With its neo-colonial occupation of Mali and the comprehensive militarisation of the entire Sahel region, the German government can rely on the support of the media and all parties in the Bundestag (parliament)—including the Left Party and the Greens.
Kramp-Karrenbauer was accompanied by a delegation that included various journalists from the major newspapers and several members of the Bundestag. Criticism from this entourage came exclusively from the right. Business daily Handelsblatt, for example, complained of an alleged “sluggish provision” of supplies to the Bundeswehr in Mali. According to the newspaper, Tobias Lindner, security spokesman for the Greens, “explained” to the defence minister that the federal government “had to change the framework agreements.”
Tobias Pflüger, defence spokesman for the Left Party, who cynically calls himself a “peace researcher” although he regularly visits German troops in areas of deployment, criticised Kramp-Karrenbauer for not having coordinated the trip closely enough with the soldiers on the ground. “The minister, or at least her team, must have known that the trip was being planned at the same time as a troop rotation,” he told newsweekly Der Spiegel, “Anyone who overlooks or ignores something like this is rightly drawing the troops’ ire.”

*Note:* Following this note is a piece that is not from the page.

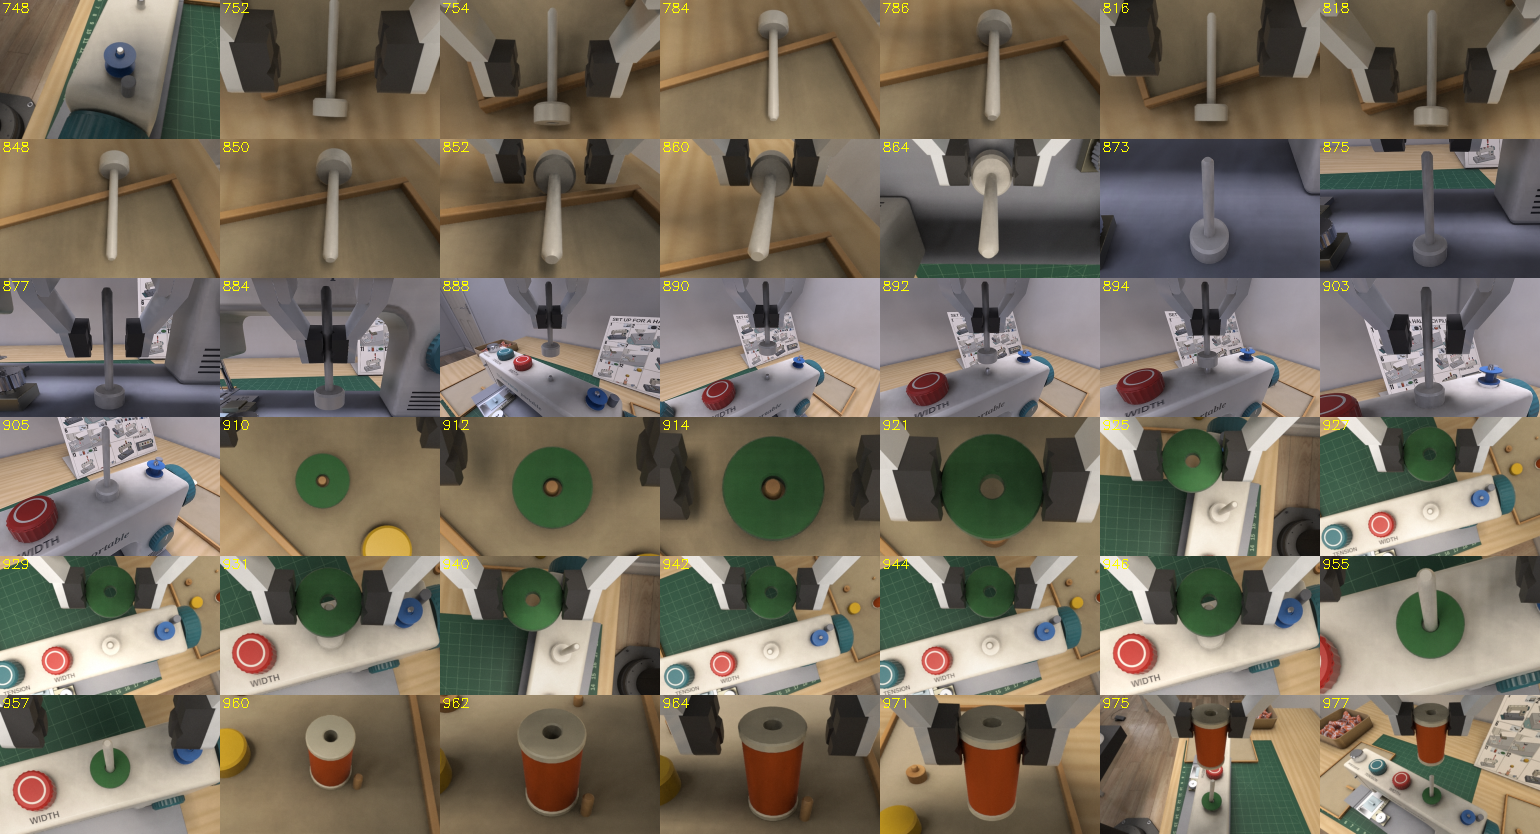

Pflüger and the Left Party are particularly disturbed by the fact that the military operation in Niger has so far been conducted without an official mandate. “We criticise the fact that the Gazelle mission in Niger, although it involves ‘fighting with weapons,’ is being conducted without a mandate from the German Bundestag,” Pflüger writes on his homepage. “I call on the German government to put an end to this lack of a mandate and, if soldiers are already in Niger, to present a mandate for the Gazelle military mission.”